159 Nesse bombardeio, a única cópia do Prado de Bejin, de Eisenstein, foi destruída (LAVALLEY; SCHERR, 2001, p.193).
160 “A posição política do diretor parece ter sido um nacionalismo esclarecido, promissor e autoritário. No entanto, o que atraiu os espectadores - se não críticos e acadêmicos - foram as histórias emocionantes que Petrov contou de forma tão impressionante, centradas em conjuntos requintados de atores” (ROLLBERG, 2009, p.531).
161 Sua elevação, anos mais tarde, como parte da política de Khrushchev para diminuir subsídios e aumentar o prêmio pago ao produtor, tornou-se fonte para protestos pró-Stalin disseminados pelo país (VOLKOGONOV, 2008, p.193; MEDVEDEV; MEDVEDEV, 2006; LEWIN, 2007, p.230; 236).
Comparemos agora esses exemplos [da relativa autonomia dos generais em Velikiy perelom] com a imagem de Stalin proposta por três filmes soviéticos recentes:
Treitii udar, Stalingradskaia bitva e Pitsi. Não levaremos em conta o valor da mise-en-scène, bastante desigual, e que favorece os dois primeiros. Nos dois primeiros filmes de guerra há uma evidente unidade de construção: a oposição entre o campo de batalha e o Kremlin, a desordem apocalíptica da batalha militar e o diligente silêncio do escritório de Stalin. Em Stalingradskaia bitva, essa serenidade pensativa e quase solitária é, aliás, curiosamente oposta à atmosfera histérica do estado-maior de Hitler (BAZIN, 2014, p.65).
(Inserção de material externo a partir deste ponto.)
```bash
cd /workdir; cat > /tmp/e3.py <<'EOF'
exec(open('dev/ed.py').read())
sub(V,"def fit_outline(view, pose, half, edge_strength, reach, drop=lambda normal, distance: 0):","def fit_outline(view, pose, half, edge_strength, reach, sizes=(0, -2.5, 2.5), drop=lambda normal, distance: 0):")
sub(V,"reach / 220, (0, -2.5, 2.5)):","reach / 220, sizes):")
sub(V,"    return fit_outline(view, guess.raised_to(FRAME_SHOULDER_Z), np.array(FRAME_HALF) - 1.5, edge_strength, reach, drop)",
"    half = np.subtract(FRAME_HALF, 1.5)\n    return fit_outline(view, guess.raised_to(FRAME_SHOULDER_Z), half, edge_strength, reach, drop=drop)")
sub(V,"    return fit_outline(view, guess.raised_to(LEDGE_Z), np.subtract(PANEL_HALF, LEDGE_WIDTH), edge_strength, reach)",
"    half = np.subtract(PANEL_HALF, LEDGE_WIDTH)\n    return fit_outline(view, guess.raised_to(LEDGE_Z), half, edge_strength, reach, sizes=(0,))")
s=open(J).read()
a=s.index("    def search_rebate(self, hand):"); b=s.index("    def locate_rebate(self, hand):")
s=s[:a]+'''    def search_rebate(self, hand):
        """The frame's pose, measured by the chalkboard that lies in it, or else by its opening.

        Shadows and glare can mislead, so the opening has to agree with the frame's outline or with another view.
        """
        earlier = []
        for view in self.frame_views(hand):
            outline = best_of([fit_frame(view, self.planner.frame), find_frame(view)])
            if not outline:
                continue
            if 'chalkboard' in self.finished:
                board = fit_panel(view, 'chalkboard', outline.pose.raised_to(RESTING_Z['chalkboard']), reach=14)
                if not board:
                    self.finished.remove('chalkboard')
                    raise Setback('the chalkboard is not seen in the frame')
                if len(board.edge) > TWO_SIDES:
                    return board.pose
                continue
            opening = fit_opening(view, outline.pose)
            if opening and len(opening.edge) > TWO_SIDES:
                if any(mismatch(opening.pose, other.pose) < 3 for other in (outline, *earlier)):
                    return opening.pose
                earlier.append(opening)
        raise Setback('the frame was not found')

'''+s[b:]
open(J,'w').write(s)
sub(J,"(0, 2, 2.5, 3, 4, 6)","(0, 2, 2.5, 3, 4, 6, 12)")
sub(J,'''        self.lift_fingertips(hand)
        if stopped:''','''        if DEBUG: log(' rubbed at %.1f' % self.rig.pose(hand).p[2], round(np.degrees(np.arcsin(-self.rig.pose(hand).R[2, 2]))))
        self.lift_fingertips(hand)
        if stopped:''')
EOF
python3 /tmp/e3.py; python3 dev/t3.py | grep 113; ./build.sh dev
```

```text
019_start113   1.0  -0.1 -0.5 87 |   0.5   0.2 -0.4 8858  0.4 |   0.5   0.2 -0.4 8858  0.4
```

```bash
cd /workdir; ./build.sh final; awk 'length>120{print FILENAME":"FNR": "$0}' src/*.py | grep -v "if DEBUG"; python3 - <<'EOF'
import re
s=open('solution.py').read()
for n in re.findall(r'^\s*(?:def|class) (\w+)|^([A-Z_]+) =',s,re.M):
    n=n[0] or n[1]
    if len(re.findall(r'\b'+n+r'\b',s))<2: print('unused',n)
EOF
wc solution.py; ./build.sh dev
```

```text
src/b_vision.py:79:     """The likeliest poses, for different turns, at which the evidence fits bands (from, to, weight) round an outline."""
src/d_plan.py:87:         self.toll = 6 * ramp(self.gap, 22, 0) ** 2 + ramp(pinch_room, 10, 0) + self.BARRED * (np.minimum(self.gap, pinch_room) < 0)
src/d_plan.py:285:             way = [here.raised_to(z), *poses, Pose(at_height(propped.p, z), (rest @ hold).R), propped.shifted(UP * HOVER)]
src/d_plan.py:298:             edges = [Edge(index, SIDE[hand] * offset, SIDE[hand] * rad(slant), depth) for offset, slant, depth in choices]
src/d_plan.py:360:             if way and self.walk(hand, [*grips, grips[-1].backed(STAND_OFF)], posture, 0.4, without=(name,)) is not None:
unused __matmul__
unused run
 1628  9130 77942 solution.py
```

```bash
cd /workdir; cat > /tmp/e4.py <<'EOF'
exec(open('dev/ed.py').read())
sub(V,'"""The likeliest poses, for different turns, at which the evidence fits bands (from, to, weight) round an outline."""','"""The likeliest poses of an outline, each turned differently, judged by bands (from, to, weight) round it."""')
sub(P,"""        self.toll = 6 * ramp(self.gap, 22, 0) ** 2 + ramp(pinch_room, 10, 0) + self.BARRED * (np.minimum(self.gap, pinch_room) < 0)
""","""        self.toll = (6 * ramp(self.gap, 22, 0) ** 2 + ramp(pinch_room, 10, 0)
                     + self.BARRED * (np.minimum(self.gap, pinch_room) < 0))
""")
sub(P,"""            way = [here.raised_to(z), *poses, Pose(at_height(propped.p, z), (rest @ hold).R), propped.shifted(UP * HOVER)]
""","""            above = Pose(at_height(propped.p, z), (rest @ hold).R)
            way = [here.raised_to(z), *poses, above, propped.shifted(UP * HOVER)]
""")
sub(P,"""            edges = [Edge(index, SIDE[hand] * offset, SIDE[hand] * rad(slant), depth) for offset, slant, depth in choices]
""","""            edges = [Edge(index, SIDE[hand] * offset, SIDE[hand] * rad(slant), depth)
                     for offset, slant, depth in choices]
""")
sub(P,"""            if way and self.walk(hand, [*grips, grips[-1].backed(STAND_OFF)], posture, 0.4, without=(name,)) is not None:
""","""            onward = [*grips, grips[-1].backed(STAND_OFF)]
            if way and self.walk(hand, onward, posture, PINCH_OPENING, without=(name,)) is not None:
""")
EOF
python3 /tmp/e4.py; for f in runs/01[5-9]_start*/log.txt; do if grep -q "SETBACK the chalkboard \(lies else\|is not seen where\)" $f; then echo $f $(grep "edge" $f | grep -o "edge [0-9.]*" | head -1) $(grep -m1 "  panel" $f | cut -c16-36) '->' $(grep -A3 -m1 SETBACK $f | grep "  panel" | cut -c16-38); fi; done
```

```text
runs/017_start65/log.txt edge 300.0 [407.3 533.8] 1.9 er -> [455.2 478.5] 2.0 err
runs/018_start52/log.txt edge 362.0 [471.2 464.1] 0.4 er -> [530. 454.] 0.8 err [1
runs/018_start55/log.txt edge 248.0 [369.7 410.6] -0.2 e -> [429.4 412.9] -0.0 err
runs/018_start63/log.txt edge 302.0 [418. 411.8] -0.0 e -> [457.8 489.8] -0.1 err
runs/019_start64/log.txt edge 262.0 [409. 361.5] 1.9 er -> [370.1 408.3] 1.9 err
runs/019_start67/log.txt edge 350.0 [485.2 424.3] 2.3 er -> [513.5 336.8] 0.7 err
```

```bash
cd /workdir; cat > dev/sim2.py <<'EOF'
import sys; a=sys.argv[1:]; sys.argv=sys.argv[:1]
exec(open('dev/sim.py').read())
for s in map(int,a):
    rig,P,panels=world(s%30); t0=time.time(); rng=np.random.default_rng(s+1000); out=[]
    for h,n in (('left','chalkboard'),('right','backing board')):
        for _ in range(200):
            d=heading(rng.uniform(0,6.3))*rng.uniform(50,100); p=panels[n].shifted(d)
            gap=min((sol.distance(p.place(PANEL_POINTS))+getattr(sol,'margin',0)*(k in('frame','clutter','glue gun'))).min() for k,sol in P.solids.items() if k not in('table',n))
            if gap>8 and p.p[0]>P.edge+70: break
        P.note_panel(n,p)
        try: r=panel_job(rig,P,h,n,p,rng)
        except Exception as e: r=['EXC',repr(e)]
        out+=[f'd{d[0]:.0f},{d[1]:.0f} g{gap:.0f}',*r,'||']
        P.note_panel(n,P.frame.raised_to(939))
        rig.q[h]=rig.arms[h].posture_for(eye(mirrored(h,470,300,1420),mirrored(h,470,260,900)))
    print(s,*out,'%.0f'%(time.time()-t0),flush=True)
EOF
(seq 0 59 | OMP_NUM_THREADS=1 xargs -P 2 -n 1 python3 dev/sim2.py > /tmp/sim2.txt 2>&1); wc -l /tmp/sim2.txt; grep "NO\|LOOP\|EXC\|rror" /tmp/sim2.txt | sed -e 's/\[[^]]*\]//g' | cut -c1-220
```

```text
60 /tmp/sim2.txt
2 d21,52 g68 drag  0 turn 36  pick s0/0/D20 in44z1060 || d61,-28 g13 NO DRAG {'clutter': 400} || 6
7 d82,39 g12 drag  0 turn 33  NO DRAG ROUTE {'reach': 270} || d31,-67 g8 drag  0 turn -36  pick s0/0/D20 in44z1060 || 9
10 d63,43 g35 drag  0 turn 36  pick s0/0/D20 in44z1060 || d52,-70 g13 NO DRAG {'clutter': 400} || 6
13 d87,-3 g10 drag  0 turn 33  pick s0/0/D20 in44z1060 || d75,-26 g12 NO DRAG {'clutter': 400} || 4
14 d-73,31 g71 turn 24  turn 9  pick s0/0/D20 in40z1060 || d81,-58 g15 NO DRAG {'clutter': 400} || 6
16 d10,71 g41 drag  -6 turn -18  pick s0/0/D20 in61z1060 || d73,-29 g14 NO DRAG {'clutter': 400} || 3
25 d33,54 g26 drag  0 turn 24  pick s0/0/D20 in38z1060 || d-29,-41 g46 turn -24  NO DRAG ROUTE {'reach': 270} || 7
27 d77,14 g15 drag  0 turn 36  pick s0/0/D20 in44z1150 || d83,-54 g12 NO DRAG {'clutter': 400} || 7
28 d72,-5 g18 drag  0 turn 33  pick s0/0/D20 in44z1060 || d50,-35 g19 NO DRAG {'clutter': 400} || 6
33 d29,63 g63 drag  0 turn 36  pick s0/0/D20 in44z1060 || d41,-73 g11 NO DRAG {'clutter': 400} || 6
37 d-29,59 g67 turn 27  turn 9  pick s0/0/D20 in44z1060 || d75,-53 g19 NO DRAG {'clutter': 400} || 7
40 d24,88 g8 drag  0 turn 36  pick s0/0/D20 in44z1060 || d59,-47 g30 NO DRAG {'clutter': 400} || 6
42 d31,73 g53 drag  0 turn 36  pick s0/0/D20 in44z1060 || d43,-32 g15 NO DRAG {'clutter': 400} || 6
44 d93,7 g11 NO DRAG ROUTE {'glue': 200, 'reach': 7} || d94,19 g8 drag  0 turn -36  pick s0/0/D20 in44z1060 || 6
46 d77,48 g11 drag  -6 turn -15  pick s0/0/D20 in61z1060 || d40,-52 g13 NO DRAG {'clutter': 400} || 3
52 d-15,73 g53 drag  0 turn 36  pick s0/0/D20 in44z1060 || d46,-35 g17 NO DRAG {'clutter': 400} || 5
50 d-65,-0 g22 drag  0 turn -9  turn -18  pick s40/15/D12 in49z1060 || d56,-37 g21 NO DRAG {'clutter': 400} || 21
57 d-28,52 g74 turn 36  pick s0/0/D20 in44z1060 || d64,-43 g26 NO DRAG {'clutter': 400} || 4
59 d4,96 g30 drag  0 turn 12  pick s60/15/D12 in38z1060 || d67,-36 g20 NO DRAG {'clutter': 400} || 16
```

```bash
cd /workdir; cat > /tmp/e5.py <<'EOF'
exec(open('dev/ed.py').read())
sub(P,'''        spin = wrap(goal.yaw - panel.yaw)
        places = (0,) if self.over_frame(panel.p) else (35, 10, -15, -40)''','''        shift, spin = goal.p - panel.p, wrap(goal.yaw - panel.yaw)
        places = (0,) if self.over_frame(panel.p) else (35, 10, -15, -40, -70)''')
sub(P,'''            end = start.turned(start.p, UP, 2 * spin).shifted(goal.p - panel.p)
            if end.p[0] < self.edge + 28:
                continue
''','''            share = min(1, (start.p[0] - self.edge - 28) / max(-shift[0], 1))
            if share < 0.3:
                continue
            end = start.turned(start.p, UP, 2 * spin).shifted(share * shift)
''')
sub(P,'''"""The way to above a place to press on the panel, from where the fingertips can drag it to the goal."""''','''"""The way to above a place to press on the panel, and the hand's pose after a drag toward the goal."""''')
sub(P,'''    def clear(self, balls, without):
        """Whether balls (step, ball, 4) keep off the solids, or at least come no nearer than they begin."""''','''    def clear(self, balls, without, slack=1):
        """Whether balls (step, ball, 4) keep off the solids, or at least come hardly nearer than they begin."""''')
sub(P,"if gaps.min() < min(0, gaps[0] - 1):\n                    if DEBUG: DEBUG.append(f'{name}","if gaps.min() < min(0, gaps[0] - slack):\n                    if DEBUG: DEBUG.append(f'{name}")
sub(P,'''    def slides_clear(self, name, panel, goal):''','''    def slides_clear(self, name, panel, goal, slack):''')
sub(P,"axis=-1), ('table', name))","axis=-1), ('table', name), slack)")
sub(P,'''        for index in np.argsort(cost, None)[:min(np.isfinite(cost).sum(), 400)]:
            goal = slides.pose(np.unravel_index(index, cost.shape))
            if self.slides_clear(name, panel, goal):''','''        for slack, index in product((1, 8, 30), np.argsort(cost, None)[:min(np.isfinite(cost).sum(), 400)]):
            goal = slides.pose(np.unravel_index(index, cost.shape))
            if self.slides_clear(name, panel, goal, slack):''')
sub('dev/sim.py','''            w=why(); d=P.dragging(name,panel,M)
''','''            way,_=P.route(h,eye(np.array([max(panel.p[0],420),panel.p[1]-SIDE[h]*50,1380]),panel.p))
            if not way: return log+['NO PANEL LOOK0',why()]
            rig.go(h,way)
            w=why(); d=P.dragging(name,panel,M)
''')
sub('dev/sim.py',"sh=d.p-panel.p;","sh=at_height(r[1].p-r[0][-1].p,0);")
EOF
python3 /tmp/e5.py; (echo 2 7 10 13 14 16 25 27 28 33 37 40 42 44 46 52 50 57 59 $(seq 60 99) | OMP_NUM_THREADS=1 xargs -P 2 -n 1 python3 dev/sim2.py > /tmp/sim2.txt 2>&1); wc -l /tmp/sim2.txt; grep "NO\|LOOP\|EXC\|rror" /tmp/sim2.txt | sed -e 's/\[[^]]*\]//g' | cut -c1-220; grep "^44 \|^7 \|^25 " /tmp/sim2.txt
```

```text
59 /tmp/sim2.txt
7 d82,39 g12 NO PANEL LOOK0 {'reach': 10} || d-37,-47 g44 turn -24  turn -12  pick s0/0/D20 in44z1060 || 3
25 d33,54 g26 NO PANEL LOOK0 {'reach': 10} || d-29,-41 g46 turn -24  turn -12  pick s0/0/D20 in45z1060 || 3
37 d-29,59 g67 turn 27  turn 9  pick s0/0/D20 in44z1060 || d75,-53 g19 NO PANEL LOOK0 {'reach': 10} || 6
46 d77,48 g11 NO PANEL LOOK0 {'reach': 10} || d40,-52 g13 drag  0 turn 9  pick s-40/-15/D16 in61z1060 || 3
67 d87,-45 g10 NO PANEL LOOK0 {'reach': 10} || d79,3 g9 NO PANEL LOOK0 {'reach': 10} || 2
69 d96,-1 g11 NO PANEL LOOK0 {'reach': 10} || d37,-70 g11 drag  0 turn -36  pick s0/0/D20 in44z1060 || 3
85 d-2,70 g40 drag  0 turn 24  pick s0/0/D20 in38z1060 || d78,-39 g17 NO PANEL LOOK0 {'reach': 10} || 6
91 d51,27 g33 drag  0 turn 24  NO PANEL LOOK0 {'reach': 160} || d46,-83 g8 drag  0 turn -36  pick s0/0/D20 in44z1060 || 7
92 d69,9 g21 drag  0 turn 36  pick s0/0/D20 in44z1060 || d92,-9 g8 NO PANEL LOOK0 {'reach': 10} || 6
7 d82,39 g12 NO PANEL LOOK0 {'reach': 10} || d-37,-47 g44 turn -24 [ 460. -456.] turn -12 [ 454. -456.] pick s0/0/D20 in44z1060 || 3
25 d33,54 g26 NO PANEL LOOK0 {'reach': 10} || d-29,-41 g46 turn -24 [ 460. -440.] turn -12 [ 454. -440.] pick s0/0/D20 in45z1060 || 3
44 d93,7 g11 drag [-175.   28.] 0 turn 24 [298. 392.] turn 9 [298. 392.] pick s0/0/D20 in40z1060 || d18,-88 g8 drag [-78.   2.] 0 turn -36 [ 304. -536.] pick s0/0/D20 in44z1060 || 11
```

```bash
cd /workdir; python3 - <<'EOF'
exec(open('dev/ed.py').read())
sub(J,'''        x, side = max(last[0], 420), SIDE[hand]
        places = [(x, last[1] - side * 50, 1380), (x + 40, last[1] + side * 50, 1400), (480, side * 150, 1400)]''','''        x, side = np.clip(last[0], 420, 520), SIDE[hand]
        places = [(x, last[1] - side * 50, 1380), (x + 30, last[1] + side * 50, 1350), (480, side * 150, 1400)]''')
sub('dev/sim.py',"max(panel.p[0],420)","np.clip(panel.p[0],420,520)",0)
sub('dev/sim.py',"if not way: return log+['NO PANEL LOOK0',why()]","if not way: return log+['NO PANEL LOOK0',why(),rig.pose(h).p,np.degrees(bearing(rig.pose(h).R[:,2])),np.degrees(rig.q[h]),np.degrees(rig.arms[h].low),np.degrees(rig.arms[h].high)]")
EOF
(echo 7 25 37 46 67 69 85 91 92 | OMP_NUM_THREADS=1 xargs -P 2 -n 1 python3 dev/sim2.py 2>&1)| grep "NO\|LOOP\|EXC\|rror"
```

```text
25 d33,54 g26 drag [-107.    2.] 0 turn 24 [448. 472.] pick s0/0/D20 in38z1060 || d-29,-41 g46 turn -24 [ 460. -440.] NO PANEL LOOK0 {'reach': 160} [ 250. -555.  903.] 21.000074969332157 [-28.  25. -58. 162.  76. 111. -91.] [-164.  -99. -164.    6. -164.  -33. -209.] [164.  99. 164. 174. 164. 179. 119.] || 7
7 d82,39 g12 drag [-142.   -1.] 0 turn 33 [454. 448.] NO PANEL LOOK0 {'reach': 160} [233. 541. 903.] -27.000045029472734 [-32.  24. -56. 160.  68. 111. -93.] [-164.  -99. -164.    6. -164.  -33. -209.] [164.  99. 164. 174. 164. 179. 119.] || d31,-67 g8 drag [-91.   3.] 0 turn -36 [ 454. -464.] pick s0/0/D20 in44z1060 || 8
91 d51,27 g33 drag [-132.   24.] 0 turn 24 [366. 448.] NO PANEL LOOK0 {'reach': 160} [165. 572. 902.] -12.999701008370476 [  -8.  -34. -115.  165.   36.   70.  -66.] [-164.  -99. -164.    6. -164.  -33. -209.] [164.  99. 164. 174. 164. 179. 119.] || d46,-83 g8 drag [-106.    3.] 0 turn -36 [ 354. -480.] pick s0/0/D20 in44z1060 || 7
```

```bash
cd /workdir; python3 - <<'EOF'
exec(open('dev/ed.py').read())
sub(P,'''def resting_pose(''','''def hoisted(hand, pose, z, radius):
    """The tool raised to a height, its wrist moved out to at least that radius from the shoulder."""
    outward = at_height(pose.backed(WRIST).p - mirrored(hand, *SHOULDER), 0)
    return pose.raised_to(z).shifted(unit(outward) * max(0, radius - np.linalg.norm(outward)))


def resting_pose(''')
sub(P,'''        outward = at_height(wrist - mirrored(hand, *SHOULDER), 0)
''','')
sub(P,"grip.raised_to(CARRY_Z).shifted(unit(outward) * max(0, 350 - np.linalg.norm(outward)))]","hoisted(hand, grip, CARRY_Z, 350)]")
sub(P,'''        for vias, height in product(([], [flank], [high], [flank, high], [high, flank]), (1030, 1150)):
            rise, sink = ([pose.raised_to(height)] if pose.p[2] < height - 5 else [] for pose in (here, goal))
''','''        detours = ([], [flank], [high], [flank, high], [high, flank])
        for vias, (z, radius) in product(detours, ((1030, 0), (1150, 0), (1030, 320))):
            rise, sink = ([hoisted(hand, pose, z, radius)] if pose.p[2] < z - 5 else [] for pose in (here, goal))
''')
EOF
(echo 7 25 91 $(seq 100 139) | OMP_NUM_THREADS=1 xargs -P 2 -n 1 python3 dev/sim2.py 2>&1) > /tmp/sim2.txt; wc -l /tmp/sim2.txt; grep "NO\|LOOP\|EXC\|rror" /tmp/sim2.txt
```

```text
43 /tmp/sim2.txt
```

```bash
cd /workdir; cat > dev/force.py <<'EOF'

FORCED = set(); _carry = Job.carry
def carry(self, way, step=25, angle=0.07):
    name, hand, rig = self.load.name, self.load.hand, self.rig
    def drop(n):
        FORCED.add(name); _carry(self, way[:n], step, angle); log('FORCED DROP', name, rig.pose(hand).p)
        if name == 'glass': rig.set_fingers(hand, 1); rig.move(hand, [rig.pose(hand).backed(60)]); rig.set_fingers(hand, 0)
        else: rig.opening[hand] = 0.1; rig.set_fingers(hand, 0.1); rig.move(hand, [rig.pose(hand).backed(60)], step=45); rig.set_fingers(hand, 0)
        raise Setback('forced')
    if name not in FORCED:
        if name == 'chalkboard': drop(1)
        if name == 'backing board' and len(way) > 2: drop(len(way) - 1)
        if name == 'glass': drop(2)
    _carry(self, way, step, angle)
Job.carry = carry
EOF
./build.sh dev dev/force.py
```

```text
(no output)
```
Também em Velikiy perelom, onde mal se percebe a Batalha de Stalingrado, objeto do filme, o único interesse que o roteirista deu ao heroísmo individual de um simples soldado se reporta ao conserto, sob fogo alemão, de uma linha telefônica indispensável ao estado-maior (cérebro): uma operação neurológica (BAZIN, 2014, p.66).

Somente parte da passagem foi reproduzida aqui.